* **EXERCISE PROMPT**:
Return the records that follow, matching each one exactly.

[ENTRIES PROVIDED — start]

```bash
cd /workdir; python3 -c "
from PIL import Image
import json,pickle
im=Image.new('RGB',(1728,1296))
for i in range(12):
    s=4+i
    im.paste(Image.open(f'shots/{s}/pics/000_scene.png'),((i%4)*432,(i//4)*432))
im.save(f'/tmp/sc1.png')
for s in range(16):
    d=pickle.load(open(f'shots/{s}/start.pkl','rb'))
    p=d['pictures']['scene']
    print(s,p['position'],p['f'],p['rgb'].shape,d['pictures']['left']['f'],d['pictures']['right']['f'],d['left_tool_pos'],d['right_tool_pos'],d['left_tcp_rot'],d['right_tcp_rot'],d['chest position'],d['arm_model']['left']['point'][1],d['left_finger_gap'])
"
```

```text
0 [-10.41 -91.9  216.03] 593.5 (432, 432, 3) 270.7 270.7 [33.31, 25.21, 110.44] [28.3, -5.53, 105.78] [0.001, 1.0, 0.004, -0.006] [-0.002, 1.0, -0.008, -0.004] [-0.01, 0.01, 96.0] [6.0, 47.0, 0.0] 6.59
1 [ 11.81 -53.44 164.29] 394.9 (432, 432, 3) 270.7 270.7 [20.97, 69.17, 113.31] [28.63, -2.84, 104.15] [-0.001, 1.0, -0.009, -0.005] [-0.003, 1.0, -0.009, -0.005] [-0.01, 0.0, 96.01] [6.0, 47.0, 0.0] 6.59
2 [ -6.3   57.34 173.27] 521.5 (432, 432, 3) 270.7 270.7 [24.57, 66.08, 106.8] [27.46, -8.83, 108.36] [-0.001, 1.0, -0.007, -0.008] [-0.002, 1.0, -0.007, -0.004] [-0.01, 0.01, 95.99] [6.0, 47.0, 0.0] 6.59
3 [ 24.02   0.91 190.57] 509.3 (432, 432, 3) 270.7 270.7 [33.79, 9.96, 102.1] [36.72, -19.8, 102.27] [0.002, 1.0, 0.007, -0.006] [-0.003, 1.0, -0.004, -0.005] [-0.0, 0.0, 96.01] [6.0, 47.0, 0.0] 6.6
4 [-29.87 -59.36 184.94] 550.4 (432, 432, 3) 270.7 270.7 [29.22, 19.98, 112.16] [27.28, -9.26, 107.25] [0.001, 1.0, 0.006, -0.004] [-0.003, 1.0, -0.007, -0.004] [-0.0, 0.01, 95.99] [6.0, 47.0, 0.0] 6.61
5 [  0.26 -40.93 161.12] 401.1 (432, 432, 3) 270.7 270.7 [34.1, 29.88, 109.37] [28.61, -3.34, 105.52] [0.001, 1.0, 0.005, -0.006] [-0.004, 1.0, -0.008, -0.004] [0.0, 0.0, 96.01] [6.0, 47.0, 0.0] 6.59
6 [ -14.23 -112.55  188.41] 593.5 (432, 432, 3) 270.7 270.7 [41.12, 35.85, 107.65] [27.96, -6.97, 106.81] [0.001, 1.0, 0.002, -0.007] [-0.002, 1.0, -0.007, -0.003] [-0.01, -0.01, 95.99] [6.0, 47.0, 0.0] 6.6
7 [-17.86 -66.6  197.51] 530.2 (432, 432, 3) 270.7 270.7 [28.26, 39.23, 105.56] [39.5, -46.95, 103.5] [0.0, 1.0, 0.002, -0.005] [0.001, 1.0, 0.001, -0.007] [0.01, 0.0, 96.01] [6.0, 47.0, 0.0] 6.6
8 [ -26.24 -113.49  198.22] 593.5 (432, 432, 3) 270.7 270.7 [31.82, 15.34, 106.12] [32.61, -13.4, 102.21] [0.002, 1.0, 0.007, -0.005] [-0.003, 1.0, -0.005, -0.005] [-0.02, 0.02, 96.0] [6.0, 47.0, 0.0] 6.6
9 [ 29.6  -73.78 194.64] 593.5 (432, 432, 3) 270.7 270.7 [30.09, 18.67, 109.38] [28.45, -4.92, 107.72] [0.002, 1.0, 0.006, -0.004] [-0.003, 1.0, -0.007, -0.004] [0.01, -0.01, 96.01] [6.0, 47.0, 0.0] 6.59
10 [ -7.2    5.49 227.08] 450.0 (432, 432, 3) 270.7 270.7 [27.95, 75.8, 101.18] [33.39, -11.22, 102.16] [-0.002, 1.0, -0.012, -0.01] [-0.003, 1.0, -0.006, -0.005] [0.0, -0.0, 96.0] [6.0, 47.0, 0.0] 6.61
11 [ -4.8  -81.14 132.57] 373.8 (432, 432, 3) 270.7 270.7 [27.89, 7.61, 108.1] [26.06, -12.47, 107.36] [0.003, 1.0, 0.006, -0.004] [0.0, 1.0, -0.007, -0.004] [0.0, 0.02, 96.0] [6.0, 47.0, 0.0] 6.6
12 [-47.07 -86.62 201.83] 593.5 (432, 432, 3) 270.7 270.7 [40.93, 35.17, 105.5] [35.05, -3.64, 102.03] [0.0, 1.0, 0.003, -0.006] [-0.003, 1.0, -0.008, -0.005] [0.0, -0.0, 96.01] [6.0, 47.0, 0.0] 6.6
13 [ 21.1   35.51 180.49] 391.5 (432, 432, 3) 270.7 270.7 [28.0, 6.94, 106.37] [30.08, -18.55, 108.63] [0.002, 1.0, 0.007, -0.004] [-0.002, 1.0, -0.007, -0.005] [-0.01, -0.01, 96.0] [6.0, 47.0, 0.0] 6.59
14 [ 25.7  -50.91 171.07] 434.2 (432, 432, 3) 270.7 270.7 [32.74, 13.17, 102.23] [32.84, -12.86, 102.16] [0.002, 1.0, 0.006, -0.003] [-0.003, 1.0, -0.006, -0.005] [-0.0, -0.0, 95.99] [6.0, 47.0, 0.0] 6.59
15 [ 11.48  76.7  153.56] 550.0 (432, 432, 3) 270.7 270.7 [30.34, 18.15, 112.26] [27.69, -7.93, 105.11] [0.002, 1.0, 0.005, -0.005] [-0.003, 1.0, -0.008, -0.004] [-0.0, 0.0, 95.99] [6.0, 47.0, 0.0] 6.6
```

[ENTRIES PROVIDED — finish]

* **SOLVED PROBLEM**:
```bash
cd /workdir; python3 -c "
from PIL import Image
import json,pickle
im=Image.new('RGB',(1728,1296))
for i in range(12):
    s=4+i
    im.paste(Image.open(f'shots/{s}/pics/000_scene.png'),((i%4)*432,(i//4)*432))
im.save(f'/tmp/sc1.png')
for s in range(16):
    d=pickle.load(open(f'shots/{s}/start.pkl','rb'))
    p=d['pictures']['scene']
    print(s,p['position'],p['f'],p['rgb'].shape,d['pictures']['left']['f'],d['pictures']['right']['f'],d['left_tool_pos'],d['right_tool_pos'],d['left_tcp_rot'],d['right_tcp_rot'],d['chest position'],d['arm_model']['left']['point'][1],d['left_finger_gap'])
"
```

```text
0 [-10.41 -91.9  216.03] 593.5 (432, 432, 3) 270.7 270.7 [33.31, 25.21, 110.44] [28.3, -5.53, 105.78] [0.001, 1.0, 0.004, -0.006] [-0.002, 1.0, -0.008, -0.004] [-0.01, 0.01, 96.0] [6.0, 47.0, 0.0] 6.59
1 [ 11.81 -53.44 164.29] 394.9 (432, 432, 3) 270.7 270.7 [20.97, 69.17, 113.31] [28.63, -2.84, 104.15] [-0.001, 1.0, -0.009, -0.005] [-0.003, 1.0, -0.009, -0.005] [-0.01, 0.0, 96.01] [6.0, 47.0, 0.0] 6.59
2 [ -6.3   57.34 173.27] 521.5 (432, 432, 3) 270.7 270.7 [24.57, 66.08, 106.8] [27.46, -8.83, 108.36] [-0.001, 1.0, -0.007, -0.008] [-0.002, 1.0, -0.007, -0.004] [-0.01, 0.01, 95.99] [6.0, 47.0, 0.0] 6.59
3 [ 24.02   0.91 190.57] 509.3 (432, 432, 3) 270.7 270.7 [33.79, 9.96, 102.1] [36.72, -19.8, 102.27] [0.002, 1.0, 0.007, -0.006] [-0.003, 1.0, -0.004, -0.005] [-0.0, 0.0, 96.01] [6.0, 47.0, 0.0] 6.6
4 [-29.87 -59.36 184.94] 550.4 (432, 432, 3) 270.7 270.7 [29.22, 19.98, 112.16] [27.28, -9.26, 107.25] [0.001, 1.0, 0.006, -0.004] [-0.003, 1.0, -0.007, -0.004] [-0.0, 0.01, 95.99] [6.0, 47.0, 0.0] 6.61
5 [  0.26 -40.93 161.12] 401.1 (432, 432, 3) 270.7 270.7 [34.1, 29.88, 109.37] [28.61, -3.34, 105.52] [0.001, 1.0, 0.005, -0.006] [-0.004, 1.0, -0.008, -0.004] [0.0, 0.0, 96.01] [6.0, 47.0, 0.0] 6.59
6 [ -14.23 -112.55  188.41] 593.5 (432, 432, 3) 270.7 270.7 [41.12, 35.85, 107.65] [27.96, -6.97, 106.81] [0.001, 1.0, 0.002, -0.007] [-0.002, 1.0, -0.007, -0.003] [-0.01, -0.01, 95.99] [6.0, 47.0, 0.0] 6.6
7 [-17.86 -66.6  197.51] 530.2 (432, 432, 3) 270.7 270.7 [28.26, 39.23, 105.56] [39.5, -46.95, 103.5] [0.0, 1.0, 0.002, -0.005] [0.001, 1.0, 0.001, -0.007] [0.01, 0.0, 96.01] [6.0, 47.0, 0.0] 6.6
8 [ -26.24 -113.49  198.22] 593.5 (432, 432, 3) 270.7 270.7 [31.82, 15.34, 106.12] [32.61, -13.4, 102.21] [0.002, 1.0, 0.007, -0.005] [-0.003, 1.0, -0.005, -0.005] [-0.02, 0.02, 96.0] [6.0, 47.0, 0.0] 6.6
9 [ 29.6  -73.78 194.64] 593.5 (432, 432, 3) 270.7 270.7 [30.09, 18.67, 109.38] [28.45, -4.92, 107.72] [0.002, 1.0, 0.006, -0.004] [-0.003, 1.0, -0.007, -0.004] [0.01, -0.01, 96.01] [6.0, 47.0, 0.0] 6.59
10 [ -7.2    5.49 227.08] 450.0 (432, 432, 3) 270.7 270.7 [27.95, 75.8, 101.18] [33.39, -11.22, 102.16] [-0.002, 1.0, -0.012, -0.01] [-0.003, 1.0, -0.006, -0.005] [0.0, -0.0, 96.0] [6.0, 47.0, 0.0] 6.61
11 [ -4.8  -81.14 132.57] 373.8 (432, 432, 3) 270.7 270.7 [27.89, 7.61, 108.1] [26.06, -12.47, 107.36] [0.003, 1.0, 0.006, -0.004] [0.0, 1.0, -0.007, -0.004] [0.0, 0.02, 96.0] [6.0, 47.0, 0.0] 6.6
12 [-47.07 -86.62 201.83] 593.5 (432, 432, 3) 270.7 270.7 [40.93, 35.17, 105.5] [35.05, -3.64, 102.03] [0.0, 1.0, 0.003, -0.006] [-0.003, 1.0, -0.008, -0.005] [0.0, -0.0, 96.01] [6.0, 47.0, 0.0] 6.6
13 [ 21.1   35.51 180.49] 391.5 (432, 432, 3) 270.7 270.7 [28.0, 6.94, 106.37] [30.08, -18.55, 108.63] [0.002, 1.0, 0.007, -0.004] [-0.002, 1.0, -0.007, -0.005] [-0.01, -0.01, 96.0] [6.0, 47.0, 0.0] 6.59
14 [ 25.7  -50.91 171.07] 434.2 (432, 432, 3) 270.7 270.7 [32.74, 13.17, 102.23] [32.84, -12.86, 102.16] [0.002, 1.0, 0.006, -0.003] [-0.003, 1.0, -0.006, -0.005] [-0.0, -0.0, 95.99] [6.0, 47.0, 0.0] 6.59
15 [ 11.48  76.7  153.56] 550.0 (432, 432, 3) 270.7 270.7 [30.34, 18.15, 112.26] [27.69, -7.93, 105.11] [0.002, 1.0, 0.005, -0.005] [-0.003, 1.0, -0.008, -0.004] [-0.0, 0.0, 95.99] [6.0, 47.0, 0.0] 6.6
```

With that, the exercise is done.